La nostra unione si è trasformata lentamente in un seminario intitolato “Come si deve vivere”. Era convinta che la sua esperienza le desse il diritto di correggermi – dalle abitudini alle opinioni. Sempre più spesso mi sentivo non un partner, ma un tirocinante accettato a condizione di un completo “aggiornamento”.
Quando cercavo di stabilire dei limiti, ricevevo in risposta un sorriso dolce ma condiscendente:
– Quando crescerai, capirai. Voglio solo il tuo bene. Ancora non vedi tutto il quadro.
Il punto definitivo è stato posto dopo un mese e mezzo. Volevo comprare una nuova auto – una sportiva, di cui sognavo da un paio d’anni. Avevo risparmiato soldi, confrontato caratteristiche, studiato recensioni. Ho condiviso con lei la mia gioia.
La sera ha posato davanti a me delle stampe senza dire una parola.
– Ho consultato i miei amici concessionari. La tua scelta è immatura. È un investimento improprio, con costi di manutenzione alti, e appare poco seria. Abbiamo trovato un fantastico crossover per te. Affidabile, capiente. Domani andiamo a sbrigare le pratiche.

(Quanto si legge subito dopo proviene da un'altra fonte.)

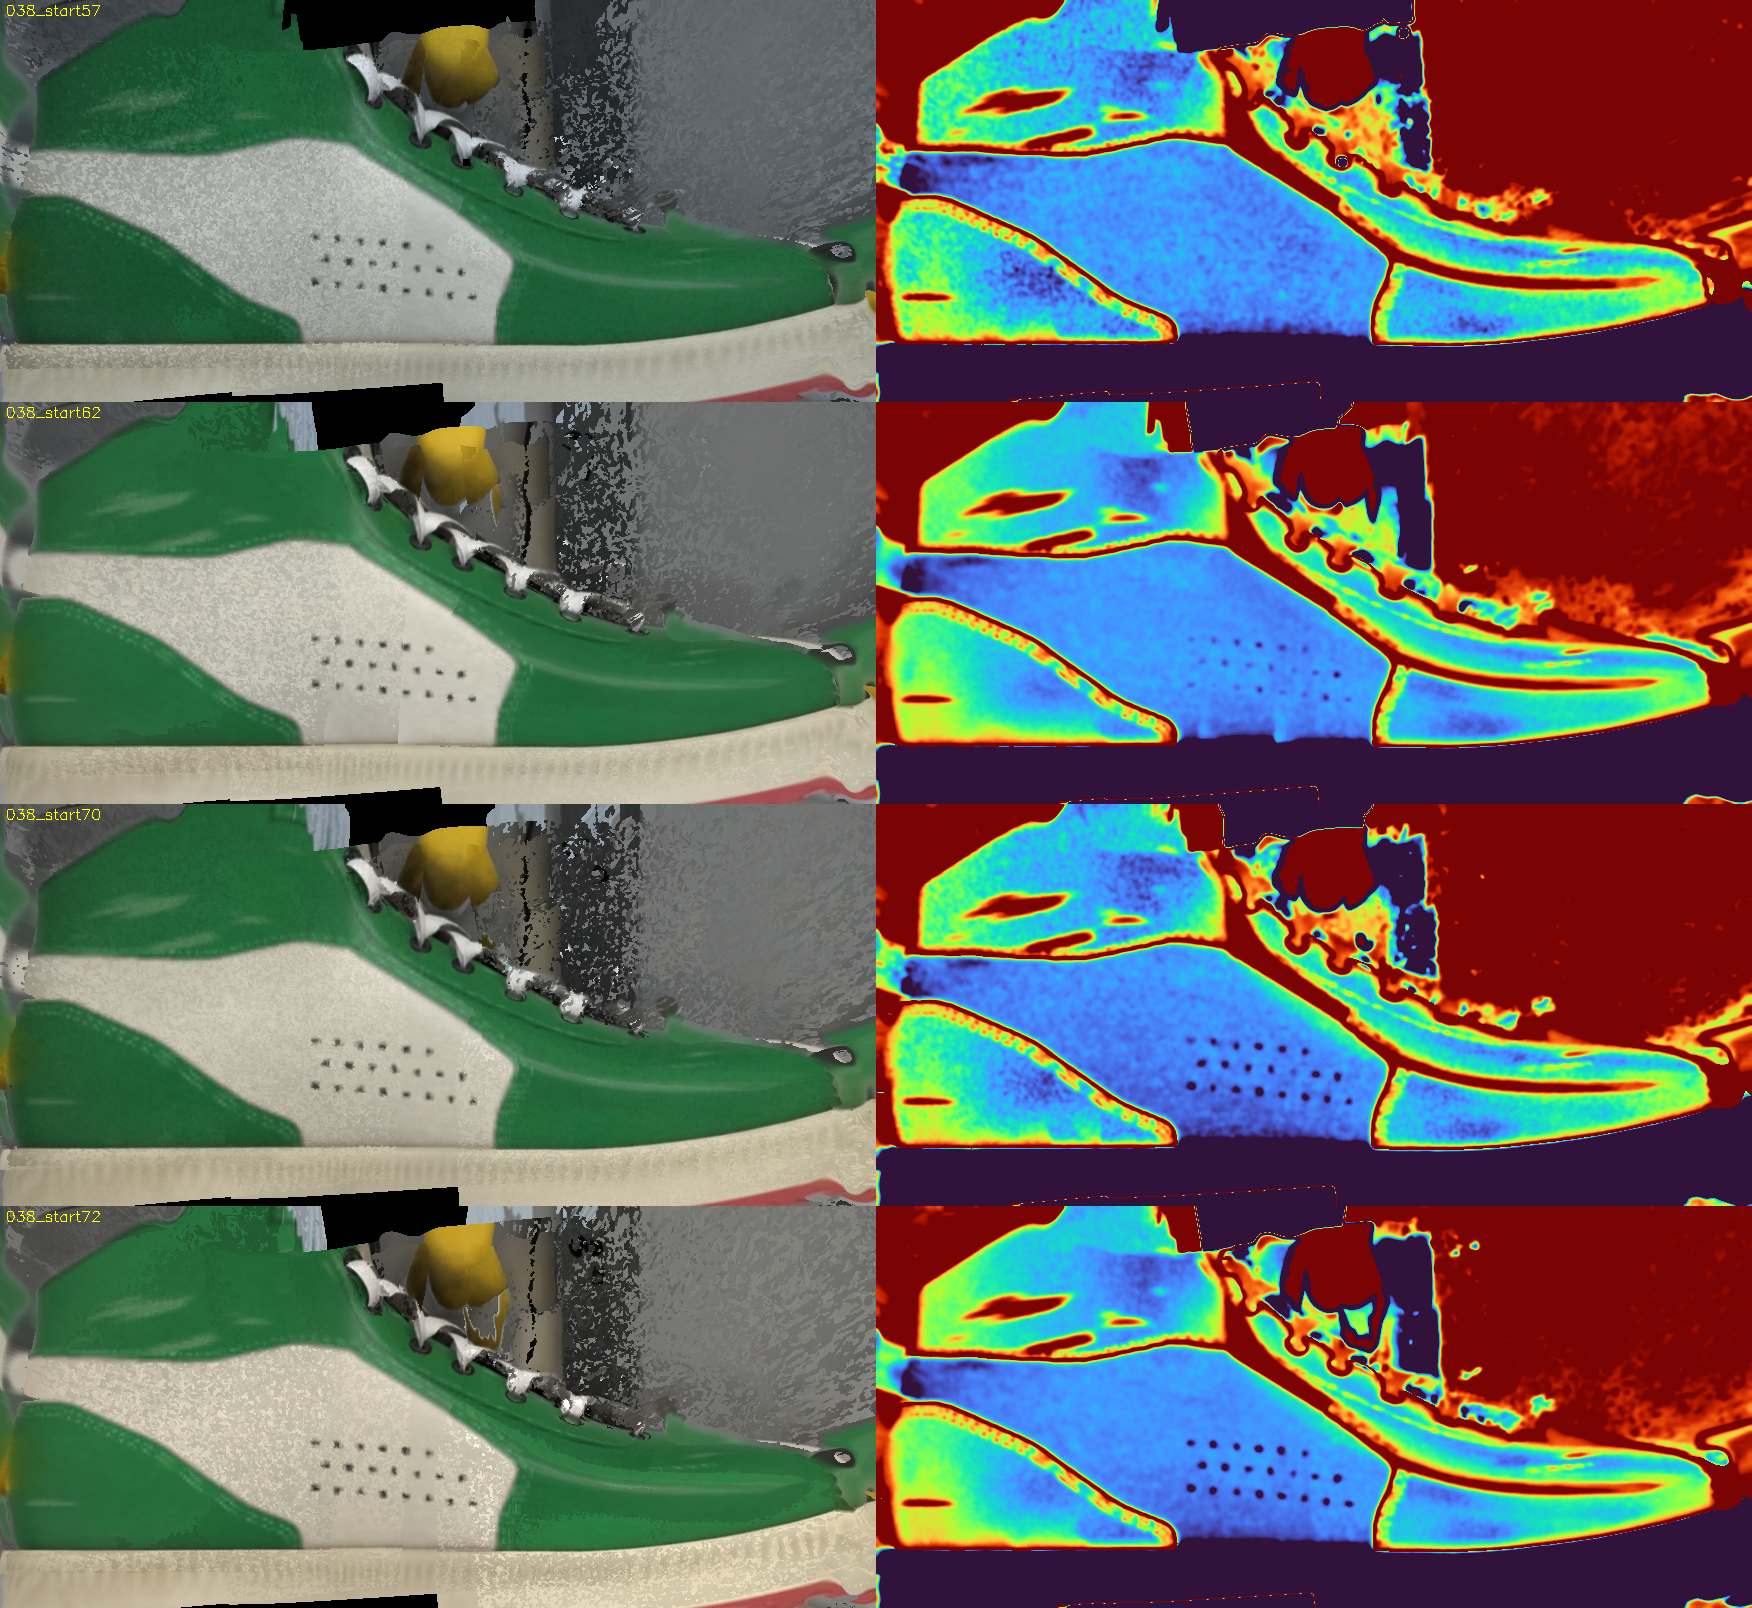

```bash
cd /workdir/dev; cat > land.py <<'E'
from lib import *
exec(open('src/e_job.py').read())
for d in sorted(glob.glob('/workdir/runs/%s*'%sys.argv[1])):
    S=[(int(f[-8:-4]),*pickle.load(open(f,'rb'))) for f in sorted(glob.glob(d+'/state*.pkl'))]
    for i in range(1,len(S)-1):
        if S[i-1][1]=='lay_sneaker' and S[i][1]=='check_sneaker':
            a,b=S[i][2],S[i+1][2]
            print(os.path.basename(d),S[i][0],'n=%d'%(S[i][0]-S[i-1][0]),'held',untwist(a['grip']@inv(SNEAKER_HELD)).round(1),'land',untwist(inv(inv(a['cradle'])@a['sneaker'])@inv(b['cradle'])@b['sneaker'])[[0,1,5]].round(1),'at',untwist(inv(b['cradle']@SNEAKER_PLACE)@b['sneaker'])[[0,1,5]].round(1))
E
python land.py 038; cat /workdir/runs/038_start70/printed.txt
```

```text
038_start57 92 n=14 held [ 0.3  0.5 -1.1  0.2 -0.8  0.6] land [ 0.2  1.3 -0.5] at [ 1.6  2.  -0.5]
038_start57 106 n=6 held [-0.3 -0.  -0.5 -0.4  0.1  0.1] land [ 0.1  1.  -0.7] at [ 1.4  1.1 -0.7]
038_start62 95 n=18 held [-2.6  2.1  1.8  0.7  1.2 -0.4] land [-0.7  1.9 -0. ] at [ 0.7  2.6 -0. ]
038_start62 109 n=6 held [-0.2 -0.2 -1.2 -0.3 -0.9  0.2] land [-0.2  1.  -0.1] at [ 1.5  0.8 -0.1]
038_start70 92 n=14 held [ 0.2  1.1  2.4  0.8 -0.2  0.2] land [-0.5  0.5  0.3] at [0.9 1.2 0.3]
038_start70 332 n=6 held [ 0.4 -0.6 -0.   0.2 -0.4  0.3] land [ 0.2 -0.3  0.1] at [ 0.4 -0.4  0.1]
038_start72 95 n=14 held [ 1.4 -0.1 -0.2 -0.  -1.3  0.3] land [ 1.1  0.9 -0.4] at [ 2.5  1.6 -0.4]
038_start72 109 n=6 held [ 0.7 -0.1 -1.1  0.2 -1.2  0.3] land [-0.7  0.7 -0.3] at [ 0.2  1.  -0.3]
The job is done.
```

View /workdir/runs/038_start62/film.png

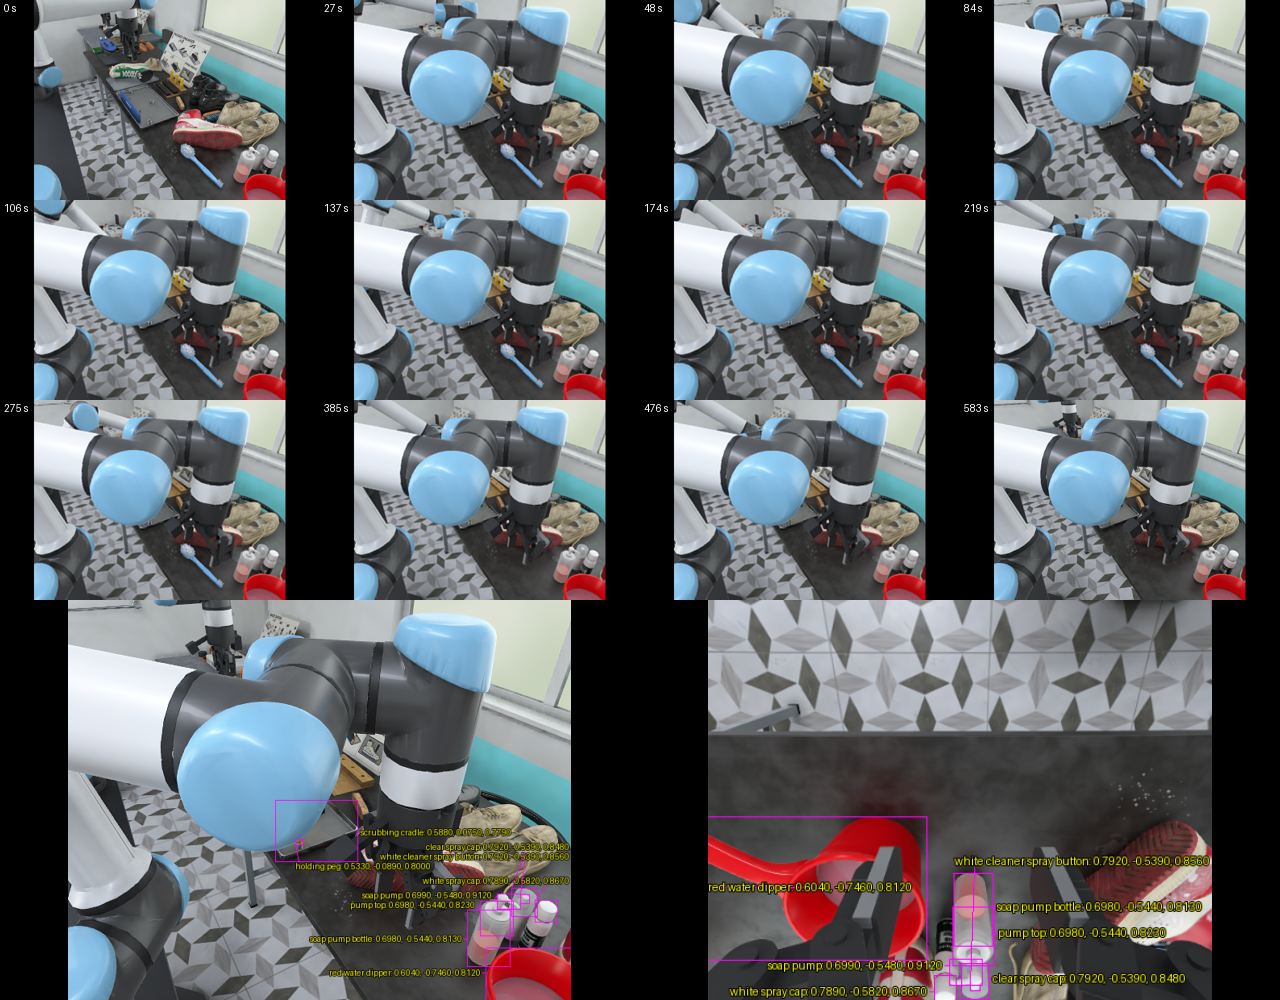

Quel “noi” è suonato particolarmente forte. Non mi aveva chiesto, discusso, proposto, mi aveva solo messo davanti al fatto compiuto. La decisione era già stata presa, approvata e confermata senza il mio coinvolgimento, perché, a quanto pare, “i più anziani sanno meglio”.
Fu esattamente in quel momento che capii chiaramente: in quella relazione per me come individuo c’era rimasto quasi niente spazio. C’era solo un ruolo – comodo, correggibile, adattabile ai suoi standard. Non io con i miei desideri e sogni, ma una sorta di funzione da perfezionare.
– Il crossover te lo puoi comprare da sola, – dissi tranquillamente, spostando delicatamente le stampe di lato. – E io comprerò ciò che voglio io. E vivrò come ritengo giusto io.
– Stai facendo un errore, – osservò lei freddamente.
– Può darsi. Ma sarà un mio errore. Non mi sono arruolato per essere educato da te. Cercavo una donna, non una seconda mamma con una voce autoritaria.
Penso che metterci insieme abbia richiesto meno di mezz’ora. Lei osservava in silenzio con un’espressione di delusione – come un professore che guarda uno studente che non ha soddisfatto le aspettative.
Ma quando la porta si è chiusa dietro di me, ho provato un sollievo quasi fisico.
L’esperienza di vita e la maturità di un partner sono preziose, quando diventano un supporto. Ma quando si trasformano in un insieme di regole secondo cui si intendono “rimontare” te, diventa più una pressione che un aiuto.
Adesso guido la mia macchina “impraticabile”, gioco a calcio durante il weekend e sono contento di essermi svincolato in tempo da questa gestione premurosa, ma soffocante.
La differenza d’età raramente diventa di per sé motivo di conflitto. Il problema si trova più spesso non nei numeri, ma nella flessibilità di pensiero e nella capacità di vedere il partner come un pari. In questa storia, la donna, con una posizione ben consolidata e uno status elevato, non è stata capace di uscire dal ruolo di rimanna per diventare parte di un’alleanza paritaria.
Tentare di “migliorare” un uomo tramite il controllo, la correzione e la svalutazione dei suoi interessi inevitabilmente distrugge la vicinanza.
Un vero partnership si fonda sul rispetto delle scelte dell’altro, anche se sembrano istintive, poco razionali o “poco serie”. Quando la cura scivola lentamente in dittatura e il dialogo è sostituito da un monologo di predicazione, a chi subisce questo resta solo un modo per conservarsi: aumentare la distanza.
Ho scelto l’autonomia e ho rifiutato di essere un progetto da perfezionare nelle mani di qualcun altro.
E voi, cosa ne pensate, è possibile trovare un equilibrio in una relazione in cui uno dei partner è significativamente più grande dell’altro, o la leadership inevitabilmente passa a chi ha più esperienza?